I'd say while those are both important, economic freedom tops the list. That's how wealth and prosperity are created...That's how the U.S. became prosperous, passing up the rest of the world.

How are you defining economic freedom? The longest, largest expansion of the US economy was the post-WW2 boom (when we passed up the rest of the world). We were post New-Deal, and for the entire boom, the top marginal tax rate was 90% while we paid off war debt.
 
  • #17
ParticleGrl said:
If you want to talk about government spending- its not social security, its not the DOE or other science spending, etc. None of this is break the budget. HEALTH CARE is breaking the budget. The tea partiers don't seem to understand that the biggest LONG TERM deficit reducer is the health care bill.

Given the OP, trusting healthcare to the "Gubmint" will result in nurse (or Dr?) layoffs.:wink:
 
  • #18
WhoWee said:
Given the OP, trusting healthcare to the "Gubmint" will result in nurse (or Dr?) layoffs.:wink:

And that would be a sign of improved productivity, right? Doing more with less? Or bureaucracy crowding out the productive parts?

Which is it when private companies layoff employees?

Unlike competition, U.S. values profits over jobs

Which is it when health costs rise?
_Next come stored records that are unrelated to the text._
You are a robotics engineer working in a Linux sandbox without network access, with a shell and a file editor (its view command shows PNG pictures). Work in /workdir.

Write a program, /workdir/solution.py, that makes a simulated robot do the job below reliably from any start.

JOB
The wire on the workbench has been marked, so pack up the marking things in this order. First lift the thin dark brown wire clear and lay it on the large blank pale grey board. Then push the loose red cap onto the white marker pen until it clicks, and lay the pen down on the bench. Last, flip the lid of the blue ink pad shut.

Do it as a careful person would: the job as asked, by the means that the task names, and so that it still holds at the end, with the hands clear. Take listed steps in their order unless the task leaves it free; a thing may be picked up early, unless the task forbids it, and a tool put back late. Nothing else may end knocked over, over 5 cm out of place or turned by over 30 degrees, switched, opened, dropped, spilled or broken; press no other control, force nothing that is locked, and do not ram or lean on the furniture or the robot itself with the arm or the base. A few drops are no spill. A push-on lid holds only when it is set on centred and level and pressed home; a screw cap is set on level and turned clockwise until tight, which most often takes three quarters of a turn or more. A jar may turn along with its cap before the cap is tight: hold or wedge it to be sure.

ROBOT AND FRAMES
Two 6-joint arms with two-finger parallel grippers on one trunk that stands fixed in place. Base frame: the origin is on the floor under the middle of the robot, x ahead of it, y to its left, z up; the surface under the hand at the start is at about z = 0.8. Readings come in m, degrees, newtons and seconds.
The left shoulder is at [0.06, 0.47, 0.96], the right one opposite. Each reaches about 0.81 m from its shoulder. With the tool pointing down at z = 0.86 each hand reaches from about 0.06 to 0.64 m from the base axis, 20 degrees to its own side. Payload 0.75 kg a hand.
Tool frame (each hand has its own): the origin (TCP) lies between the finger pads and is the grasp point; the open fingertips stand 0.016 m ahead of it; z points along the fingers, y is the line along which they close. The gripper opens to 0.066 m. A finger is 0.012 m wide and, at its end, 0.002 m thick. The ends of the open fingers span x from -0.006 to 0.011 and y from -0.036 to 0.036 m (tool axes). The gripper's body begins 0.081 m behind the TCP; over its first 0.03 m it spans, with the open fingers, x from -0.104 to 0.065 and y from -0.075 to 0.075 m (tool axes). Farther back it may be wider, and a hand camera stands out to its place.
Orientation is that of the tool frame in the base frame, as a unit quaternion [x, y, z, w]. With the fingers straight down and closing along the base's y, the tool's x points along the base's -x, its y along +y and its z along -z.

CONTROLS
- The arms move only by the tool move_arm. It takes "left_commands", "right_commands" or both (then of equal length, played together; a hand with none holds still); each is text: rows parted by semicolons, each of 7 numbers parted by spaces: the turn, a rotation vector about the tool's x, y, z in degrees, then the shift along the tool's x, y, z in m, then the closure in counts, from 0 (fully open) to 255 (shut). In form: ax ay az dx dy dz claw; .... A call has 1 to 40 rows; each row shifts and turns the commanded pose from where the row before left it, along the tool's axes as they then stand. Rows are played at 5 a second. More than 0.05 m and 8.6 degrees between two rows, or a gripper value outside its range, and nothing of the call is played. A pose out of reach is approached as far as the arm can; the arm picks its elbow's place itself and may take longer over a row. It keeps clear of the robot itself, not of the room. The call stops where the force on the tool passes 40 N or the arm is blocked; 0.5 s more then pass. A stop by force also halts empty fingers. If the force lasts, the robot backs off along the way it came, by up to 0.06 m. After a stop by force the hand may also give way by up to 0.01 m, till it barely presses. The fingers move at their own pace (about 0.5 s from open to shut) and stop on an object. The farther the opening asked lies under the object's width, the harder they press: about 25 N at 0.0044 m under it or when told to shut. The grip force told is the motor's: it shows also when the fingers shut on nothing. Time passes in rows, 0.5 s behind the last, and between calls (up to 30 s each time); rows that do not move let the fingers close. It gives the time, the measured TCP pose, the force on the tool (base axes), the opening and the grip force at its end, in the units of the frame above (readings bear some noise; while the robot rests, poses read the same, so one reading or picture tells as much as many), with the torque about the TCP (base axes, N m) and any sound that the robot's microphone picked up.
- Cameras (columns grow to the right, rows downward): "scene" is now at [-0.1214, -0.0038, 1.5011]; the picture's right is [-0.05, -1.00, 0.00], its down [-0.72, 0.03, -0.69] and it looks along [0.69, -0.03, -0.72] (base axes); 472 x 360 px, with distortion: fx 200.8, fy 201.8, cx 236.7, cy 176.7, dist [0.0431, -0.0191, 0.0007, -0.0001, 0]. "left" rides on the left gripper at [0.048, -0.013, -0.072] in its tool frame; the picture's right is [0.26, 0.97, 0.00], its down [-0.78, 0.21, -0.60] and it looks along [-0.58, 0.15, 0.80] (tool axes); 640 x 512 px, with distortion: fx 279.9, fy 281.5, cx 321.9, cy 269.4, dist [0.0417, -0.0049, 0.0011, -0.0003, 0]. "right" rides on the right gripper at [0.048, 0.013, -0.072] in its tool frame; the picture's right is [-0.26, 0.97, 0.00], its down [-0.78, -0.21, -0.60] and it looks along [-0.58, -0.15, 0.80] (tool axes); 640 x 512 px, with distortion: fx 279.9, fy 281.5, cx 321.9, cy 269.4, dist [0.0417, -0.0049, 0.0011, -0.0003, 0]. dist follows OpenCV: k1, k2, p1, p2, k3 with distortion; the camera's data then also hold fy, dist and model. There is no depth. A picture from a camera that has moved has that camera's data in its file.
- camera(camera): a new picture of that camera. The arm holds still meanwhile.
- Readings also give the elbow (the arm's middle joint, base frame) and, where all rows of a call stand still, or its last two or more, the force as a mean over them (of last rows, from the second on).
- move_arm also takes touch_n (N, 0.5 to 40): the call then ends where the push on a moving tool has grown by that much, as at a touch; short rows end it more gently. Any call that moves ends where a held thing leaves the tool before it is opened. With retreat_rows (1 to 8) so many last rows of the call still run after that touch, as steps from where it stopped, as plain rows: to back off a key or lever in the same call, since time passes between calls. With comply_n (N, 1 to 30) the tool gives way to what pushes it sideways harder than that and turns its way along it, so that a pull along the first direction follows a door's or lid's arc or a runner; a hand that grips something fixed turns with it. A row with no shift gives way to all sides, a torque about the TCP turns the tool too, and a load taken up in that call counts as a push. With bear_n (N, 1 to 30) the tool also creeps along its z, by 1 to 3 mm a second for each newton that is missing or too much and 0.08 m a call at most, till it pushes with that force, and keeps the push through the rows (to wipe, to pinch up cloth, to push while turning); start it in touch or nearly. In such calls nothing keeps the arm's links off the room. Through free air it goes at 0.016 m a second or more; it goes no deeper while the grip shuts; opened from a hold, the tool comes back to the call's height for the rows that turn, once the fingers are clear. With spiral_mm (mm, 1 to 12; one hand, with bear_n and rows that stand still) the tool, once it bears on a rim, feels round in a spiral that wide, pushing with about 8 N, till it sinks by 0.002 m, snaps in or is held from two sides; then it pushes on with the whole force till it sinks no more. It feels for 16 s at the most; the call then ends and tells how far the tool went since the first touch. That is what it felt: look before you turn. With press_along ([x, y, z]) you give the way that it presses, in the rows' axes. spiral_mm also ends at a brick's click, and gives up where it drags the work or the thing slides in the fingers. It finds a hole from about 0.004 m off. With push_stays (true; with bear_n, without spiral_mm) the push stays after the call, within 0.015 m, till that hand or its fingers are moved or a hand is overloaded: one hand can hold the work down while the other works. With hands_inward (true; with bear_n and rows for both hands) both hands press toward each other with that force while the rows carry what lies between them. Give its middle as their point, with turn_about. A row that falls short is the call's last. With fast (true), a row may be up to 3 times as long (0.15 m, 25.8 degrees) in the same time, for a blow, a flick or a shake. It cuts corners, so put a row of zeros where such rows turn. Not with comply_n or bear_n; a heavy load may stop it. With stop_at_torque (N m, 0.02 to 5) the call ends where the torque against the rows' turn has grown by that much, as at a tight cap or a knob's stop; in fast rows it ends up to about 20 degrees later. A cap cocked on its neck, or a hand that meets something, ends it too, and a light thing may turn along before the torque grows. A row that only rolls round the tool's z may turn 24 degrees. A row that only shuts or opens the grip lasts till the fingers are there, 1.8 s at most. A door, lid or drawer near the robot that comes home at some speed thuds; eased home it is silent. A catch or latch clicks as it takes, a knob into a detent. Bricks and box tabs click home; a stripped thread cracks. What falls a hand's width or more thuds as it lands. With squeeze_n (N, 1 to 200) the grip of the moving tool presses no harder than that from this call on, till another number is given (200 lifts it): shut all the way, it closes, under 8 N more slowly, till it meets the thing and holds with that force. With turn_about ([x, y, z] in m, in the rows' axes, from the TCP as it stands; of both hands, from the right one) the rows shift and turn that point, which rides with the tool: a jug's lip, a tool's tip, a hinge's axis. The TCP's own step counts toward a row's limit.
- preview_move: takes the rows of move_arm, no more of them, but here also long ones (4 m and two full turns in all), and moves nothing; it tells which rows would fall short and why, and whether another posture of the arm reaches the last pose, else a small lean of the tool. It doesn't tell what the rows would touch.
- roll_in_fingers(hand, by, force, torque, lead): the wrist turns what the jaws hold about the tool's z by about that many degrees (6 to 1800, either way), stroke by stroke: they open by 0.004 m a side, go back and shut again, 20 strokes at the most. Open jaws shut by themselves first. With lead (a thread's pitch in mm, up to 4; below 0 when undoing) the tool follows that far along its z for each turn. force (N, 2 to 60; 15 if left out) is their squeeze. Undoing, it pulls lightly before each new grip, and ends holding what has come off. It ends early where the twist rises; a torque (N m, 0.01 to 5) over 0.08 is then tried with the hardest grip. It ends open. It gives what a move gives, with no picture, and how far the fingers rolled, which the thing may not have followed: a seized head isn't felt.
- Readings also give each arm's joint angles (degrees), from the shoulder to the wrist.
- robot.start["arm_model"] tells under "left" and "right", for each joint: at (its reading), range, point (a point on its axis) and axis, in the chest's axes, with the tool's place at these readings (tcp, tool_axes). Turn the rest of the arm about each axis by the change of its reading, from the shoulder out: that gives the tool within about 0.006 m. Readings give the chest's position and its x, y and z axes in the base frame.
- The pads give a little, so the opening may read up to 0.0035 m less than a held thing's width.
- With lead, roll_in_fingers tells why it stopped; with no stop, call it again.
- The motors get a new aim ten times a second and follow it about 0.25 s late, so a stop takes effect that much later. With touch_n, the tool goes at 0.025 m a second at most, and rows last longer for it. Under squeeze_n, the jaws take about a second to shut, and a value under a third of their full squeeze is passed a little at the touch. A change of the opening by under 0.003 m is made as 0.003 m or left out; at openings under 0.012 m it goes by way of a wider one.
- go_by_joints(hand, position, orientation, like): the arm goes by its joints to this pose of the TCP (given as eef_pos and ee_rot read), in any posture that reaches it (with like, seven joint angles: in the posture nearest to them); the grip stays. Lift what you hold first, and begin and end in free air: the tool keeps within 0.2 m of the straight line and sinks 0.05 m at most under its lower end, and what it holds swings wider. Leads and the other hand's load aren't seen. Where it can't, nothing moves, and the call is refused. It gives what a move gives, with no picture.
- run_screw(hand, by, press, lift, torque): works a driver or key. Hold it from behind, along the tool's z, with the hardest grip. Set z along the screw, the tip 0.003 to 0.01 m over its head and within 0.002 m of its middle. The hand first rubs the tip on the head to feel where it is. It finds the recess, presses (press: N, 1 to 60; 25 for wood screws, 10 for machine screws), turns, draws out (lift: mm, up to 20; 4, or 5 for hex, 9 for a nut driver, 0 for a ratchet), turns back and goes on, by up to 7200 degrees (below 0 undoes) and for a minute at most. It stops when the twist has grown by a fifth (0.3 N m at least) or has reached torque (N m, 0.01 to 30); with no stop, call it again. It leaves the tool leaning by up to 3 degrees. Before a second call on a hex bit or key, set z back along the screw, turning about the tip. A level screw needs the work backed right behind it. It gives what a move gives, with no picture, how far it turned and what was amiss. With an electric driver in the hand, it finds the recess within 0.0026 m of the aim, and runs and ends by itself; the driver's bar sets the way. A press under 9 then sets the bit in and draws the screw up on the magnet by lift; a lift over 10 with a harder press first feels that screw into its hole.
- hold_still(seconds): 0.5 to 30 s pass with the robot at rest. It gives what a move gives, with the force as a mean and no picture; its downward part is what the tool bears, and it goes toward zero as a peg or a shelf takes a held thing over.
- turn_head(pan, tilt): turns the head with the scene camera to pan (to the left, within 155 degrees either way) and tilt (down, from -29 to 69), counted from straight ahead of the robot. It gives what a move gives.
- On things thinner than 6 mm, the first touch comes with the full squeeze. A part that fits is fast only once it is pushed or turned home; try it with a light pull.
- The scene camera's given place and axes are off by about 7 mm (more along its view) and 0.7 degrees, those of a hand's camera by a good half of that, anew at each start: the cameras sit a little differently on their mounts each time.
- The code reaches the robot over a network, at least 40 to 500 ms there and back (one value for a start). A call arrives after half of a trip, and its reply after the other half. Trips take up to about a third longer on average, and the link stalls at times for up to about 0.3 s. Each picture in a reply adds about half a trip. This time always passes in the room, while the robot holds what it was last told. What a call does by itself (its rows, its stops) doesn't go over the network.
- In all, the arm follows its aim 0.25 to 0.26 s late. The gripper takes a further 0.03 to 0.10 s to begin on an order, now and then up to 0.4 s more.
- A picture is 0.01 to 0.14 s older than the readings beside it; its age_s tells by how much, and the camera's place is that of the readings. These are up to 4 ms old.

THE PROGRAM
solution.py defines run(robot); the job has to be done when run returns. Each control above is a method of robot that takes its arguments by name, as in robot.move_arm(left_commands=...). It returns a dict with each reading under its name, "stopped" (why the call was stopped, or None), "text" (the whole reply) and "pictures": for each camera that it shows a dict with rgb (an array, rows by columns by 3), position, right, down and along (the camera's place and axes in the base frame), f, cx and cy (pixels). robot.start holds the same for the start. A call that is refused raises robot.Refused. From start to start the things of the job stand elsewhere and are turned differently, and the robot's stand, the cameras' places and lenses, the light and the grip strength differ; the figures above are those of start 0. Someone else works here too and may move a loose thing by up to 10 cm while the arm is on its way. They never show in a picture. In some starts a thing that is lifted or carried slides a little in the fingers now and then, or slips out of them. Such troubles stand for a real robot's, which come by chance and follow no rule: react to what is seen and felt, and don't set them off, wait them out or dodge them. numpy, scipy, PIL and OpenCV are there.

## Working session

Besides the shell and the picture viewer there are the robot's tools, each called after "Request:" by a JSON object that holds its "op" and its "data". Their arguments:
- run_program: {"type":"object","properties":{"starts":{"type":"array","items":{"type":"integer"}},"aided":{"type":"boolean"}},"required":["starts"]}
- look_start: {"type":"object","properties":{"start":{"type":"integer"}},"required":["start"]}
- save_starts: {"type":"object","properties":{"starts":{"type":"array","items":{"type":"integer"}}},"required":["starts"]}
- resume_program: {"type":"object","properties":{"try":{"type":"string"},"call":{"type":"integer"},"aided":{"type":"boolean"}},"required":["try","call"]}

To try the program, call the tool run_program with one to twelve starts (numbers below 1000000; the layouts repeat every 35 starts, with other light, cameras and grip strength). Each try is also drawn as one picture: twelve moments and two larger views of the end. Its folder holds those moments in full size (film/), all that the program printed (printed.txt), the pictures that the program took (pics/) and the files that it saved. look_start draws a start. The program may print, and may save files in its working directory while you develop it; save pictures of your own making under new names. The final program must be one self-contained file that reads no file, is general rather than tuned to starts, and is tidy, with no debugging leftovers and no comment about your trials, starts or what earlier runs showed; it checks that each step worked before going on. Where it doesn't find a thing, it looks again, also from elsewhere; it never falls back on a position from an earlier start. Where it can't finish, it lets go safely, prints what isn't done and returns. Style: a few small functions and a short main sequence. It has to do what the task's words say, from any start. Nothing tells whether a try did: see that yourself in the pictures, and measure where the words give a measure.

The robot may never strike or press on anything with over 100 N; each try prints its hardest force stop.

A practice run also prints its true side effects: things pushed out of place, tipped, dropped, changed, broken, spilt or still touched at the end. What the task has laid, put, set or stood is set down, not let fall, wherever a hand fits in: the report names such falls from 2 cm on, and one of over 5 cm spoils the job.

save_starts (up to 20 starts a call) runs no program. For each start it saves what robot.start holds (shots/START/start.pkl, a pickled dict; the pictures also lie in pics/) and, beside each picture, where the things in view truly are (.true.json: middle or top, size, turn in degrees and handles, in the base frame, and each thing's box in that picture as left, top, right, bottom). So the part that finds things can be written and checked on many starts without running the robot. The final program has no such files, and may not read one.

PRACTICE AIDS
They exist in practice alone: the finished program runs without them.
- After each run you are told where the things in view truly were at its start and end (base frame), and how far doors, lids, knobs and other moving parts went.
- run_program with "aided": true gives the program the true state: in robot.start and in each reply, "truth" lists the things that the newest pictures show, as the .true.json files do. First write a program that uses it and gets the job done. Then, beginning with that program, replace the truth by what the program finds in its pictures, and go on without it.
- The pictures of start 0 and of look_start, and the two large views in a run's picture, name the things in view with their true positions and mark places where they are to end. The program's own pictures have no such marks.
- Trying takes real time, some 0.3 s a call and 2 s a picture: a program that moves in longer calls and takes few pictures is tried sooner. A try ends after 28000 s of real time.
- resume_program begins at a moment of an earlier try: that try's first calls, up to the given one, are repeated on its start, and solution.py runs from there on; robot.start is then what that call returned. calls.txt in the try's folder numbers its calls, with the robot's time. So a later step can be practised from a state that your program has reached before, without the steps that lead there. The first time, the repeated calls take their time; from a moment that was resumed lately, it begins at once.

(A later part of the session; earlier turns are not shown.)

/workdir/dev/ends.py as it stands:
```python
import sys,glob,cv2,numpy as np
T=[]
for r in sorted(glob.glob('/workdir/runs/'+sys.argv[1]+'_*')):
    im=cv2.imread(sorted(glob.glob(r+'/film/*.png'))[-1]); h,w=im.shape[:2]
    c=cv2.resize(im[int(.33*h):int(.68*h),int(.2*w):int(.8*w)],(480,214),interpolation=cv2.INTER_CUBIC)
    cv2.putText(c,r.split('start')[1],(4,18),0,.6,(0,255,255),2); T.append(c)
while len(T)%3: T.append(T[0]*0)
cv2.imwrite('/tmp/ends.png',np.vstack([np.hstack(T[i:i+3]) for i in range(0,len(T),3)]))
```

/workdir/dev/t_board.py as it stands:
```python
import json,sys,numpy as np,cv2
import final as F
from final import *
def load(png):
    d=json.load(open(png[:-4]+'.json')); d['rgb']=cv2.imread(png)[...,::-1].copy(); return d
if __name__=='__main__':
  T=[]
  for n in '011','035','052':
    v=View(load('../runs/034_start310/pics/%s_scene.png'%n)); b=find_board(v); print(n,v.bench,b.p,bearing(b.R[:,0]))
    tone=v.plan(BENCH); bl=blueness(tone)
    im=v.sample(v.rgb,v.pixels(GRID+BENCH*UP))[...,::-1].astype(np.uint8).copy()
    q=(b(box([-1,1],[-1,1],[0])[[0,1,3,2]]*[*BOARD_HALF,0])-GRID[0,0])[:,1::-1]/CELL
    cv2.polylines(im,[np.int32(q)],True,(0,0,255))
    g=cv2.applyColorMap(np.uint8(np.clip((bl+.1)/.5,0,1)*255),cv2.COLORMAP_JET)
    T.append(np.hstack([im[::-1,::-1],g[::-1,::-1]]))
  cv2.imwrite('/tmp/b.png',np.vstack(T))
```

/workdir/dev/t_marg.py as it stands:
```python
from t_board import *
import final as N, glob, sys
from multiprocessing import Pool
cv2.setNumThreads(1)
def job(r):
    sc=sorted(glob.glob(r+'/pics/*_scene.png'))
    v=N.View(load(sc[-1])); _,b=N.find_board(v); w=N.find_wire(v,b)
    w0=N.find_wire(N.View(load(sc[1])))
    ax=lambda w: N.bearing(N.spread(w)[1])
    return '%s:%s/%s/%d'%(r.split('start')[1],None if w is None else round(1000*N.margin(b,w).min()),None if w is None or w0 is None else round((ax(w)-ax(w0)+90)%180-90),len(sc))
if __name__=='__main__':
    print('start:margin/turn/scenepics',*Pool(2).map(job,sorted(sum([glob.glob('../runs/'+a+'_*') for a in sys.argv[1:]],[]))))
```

Decreased productivity is increasing the costs? Or new tools and better marketing increasing the number of services people will buy?

Not to take a stand either way, since I think the benefits/disadvantages of the health care bill will have little effect on health care costs, but the number of workers might be a misleading gauge.
 
  • #19
BobG said:
And that would be a sign of improved productivity, right? Doing more with less? Or bureaucracy crowding out the productive parts?

Which is it when private companies layoff employees?

Unlike competition, U.S. values profits over jobs

Which is it when health costs rise? Decreased productivity is increasing the costs? Or new tools and better marketing increasing the number of services people will buy?

Not to take a stand either way, since I think the benefits/disadvantages of the health care bill will have little effect on health care costs, but the number of workers might be a misleading gauge.

I do know of one area where the healthcare bill is affecting cuts - some carriers have reduced the commission structure of it's sales agents.:uhh:
 

1. What is the idea behind "The Case for Small Government"?

The idea behind "The Case for Small Government" is that smaller governments with less control and intervention in citizens' lives will lead to more individual freedom and economic prosperity.

2. How does a small government differ from a large government?

A small government typically has less power and control over its citizens, with fewer regulations and taxes. This allows for more personal freedom and responsibility, whereas a large government may have more regulations and taxes in place to provide more services and benefits to its citizens.

3. What are the potential benefits of having a small government?

Some potential benefits of having a small government include lower taxes, less government interference in personal and business decisions, and more individual freedom. It may also lead to a more efficient use of resources and a stronger free market economy.

4. Are there any drawbacks to having a small government?

One potential drawback of having a small government is that there may be less funding available for public services and programs. This could also lead to a lack of regulation and oversight, which could potentially harm certain industries or individuals. Additionally, a small government may not have the resources to respond to crises or provide aid in times of need.

5. Are there any real-world examples of successful small government systems?

Some examples of countries with small governments include Switzerland, Singapore, and Hong Kong. These countries have relatively low taxes, minimal government intervention, and high levels of economic freedom and prosperity. However, it is important to note that the success of a small government system depends on many factors and may not be suitable for every country or society.